There is a particular pleasure in hearing a conductor return, near the very end of a long career, to the music that made his name. Blomstedt was 97 when this concert was taped live at Tokyo’s Suntory Hall in 2024, and the program of Sibelius, Nielsen and Berwald is an apt representation of repertoire he has loved and championed. This is the Scandinavian repertoire that carried him through the orchestras of Stockholm, Oslo, Copenhagen and Swedish Radio in the 1960s and 1970s.

I have watched recent video streams of Blomstedt conducting the Berlin Philharmonic, as recently as April of this year, and what struck me is his ability to impress his musical vision and intentions with the orchestra, in spite of obviously limited physical mobility. Without visuals providing queues, what I hear first in this performance with the NHK Symphony is the alertness of the interpretation. The playing is sharp, rhythmically taut, and fully committed, without a trace of an autumnal haze that I might have been expecting.

Blomstedt and the NHK players are familiar partners, as he has been Conductor Laureate of the orchestra since 2016. And perhaps that is part of the reason why they mesh so well in this performance. Blomstedt has lost none of his ability to shape a long musical line, or to bring out an unexpected detail in the orchestral texture, and the orchestra plays along with passion.

The centerpiece of the program is the Nielsen Clarinet Concerto. This must be one of the strangest and finest wind concertos of the twentieth century: the soloist and an insistent snare drum stalk each other through rapidly changing mood swings across a single kaleidoscopic movement. It surely deserves to be programmed and played more often.

Kei Ito, the orchestra’s principal clarinet, is the excellent soloist. He tackles the long unaccompanied first cadenza early on with passion, and finds rollicking good humor in the finale. Blomstedt, Ito, the snare drummer, and the NHK woodwinds as a group are locked in: together they catch the work’s quicksilver temperament without smoothing off its rough edges. The strings handle their understated role with warmth and shape, playing well for Blomstedt.

The rest of the program fits well around the concerto. The Swan of Tuonela (a movement from Sibelius’s Lemminkäinen Suite) opens the concert in a poignant hush, with its swooning English horn melody floating out over the strings. This is practically a concerto in its own right, giving us a clue that the woodwinds are a focus of the whole program.

Franz Berwald’s Fourth Symphony, the “Sinfonie Naive“, closes things out. It is a likeable, open-air piece, with a slow movement that brings Schubert to mind, and Blomstedt clearly enjoys its good humor. I would not call it essential listening on its own, but in this thematic context it fits right in, and gives the strings a proper workout after the wind-dominated first half.
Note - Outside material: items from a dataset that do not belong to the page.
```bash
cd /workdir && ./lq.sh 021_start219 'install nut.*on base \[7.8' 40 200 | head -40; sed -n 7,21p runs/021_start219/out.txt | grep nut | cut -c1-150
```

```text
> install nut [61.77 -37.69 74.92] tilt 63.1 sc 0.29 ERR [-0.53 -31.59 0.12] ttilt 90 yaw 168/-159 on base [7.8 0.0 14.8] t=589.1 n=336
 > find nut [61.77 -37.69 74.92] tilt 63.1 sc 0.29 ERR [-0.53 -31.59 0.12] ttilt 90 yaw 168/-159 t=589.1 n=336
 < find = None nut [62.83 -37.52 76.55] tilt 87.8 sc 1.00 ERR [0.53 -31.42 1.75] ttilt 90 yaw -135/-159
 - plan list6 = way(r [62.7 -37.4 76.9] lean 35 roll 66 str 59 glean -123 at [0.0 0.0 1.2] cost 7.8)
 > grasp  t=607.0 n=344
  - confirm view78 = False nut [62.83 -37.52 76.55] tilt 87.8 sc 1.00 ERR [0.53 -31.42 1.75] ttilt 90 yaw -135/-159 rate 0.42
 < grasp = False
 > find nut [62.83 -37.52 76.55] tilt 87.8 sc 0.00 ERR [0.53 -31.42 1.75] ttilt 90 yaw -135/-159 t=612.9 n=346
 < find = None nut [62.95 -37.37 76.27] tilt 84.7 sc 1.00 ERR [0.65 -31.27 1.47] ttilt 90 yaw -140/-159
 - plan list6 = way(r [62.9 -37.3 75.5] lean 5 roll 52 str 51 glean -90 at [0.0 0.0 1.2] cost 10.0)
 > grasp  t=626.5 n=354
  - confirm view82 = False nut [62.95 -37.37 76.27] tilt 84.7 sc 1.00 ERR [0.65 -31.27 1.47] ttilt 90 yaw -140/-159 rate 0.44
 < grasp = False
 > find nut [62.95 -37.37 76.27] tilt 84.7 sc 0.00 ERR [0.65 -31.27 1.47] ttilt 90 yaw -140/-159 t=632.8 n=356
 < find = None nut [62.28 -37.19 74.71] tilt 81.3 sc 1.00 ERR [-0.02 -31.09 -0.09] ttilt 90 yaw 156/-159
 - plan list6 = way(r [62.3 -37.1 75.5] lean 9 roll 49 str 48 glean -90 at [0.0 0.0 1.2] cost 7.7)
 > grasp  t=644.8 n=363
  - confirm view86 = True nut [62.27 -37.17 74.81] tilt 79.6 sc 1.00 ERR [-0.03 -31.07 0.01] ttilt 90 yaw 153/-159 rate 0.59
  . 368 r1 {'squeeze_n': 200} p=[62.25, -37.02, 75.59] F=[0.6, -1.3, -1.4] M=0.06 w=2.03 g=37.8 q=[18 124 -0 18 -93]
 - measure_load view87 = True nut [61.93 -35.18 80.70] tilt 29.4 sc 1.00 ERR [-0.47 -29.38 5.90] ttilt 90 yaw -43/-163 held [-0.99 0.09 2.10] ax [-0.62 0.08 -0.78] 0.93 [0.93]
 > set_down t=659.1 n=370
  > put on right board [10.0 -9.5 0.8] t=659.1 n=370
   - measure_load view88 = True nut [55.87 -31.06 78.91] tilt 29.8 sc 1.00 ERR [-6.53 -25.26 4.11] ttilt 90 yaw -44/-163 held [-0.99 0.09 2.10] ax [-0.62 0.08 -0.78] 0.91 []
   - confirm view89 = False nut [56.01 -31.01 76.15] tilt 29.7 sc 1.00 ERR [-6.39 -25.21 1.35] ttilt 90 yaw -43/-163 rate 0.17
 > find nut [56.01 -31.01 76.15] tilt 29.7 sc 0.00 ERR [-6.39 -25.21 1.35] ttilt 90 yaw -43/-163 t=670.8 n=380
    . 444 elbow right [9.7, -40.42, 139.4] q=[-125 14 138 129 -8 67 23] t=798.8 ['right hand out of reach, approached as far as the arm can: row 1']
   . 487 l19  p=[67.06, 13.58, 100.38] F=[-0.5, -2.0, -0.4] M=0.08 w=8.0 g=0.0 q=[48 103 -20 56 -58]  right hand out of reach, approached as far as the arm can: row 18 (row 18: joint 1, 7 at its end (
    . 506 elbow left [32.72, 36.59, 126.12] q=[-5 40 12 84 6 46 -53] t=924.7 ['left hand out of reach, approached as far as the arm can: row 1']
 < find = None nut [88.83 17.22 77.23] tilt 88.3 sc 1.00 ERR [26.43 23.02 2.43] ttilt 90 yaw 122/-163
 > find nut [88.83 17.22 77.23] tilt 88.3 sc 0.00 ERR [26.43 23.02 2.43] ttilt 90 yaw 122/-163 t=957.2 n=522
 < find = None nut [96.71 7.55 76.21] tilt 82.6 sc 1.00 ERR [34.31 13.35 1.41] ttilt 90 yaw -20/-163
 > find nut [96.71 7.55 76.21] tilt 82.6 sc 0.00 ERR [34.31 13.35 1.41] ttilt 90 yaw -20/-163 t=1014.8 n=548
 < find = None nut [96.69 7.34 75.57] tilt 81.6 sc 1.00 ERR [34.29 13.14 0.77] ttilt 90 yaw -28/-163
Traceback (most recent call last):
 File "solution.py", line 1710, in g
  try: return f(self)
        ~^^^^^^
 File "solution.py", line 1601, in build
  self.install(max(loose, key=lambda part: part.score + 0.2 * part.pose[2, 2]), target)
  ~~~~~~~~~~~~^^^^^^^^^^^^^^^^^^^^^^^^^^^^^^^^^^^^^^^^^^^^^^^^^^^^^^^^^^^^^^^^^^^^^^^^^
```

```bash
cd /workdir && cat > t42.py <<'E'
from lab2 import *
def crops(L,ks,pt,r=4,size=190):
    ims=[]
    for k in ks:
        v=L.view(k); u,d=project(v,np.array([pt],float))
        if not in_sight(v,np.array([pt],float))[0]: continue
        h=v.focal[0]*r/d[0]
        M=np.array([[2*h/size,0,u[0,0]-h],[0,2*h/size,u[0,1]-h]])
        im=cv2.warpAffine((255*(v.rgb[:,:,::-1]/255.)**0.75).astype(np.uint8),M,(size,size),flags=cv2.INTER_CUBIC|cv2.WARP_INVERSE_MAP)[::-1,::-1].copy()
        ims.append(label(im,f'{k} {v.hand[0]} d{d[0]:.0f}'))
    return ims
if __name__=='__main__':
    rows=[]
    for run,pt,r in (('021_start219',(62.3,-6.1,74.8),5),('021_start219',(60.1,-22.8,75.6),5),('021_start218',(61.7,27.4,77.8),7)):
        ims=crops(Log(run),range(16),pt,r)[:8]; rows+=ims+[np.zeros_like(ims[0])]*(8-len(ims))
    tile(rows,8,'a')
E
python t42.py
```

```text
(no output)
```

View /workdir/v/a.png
The recorded sound is very fine, as you would expect from NHK as a top-notch national broadcaster. The winds and percussion sit a touch forward of where they sound naturally in the hall, and it feels a bit off, but the added definition does highlight their crucial roles in the concerto. The Dolby Atmos spatial mix is top notch, making this an enjoyable “concert listening” experience, with the sense of sitting in a good seat at Suntory Hall, whether you listen on speakers or headphones.


Favorite Moment

The restless, searching opening of the Clarinet concerto is a treat. Listen to how clarinetist Ito drives into his first big cadenza (around the 4:30 mark), and how Blomstedt keeps the orchestral interjections taut and dangerous. Knowing this was shaped by a 97-year-old, working with limited physical mobility, the sustained nervous energy of it is something to marvel at.


Further Listening

Nielsen: Clarinet Concerto (with Helios & Symphony No. 5) – Edward Gardner, Bergen Philharmonic Orchestra, Alessandro Carbonare (clarinet). (Chandos, 2025). Another well-engineered modern recording, but worlds apart from Blomstedt and Ito. This is smoother take on the concerto, cautious and almost halting. It works, after its own fashion.

Bernstein Conducts Nielsen – Leonard Bernstein, New York Philharmonic, Stanley Drucker (clarinet) (CBS/Sony, rec. 1967). The classic high-tension account. Drucker and Bernstein lean hard into the work’s anger and eeriness. The result is Alfred Hitchcock all over. Bernstein is always interesting, isn’t he?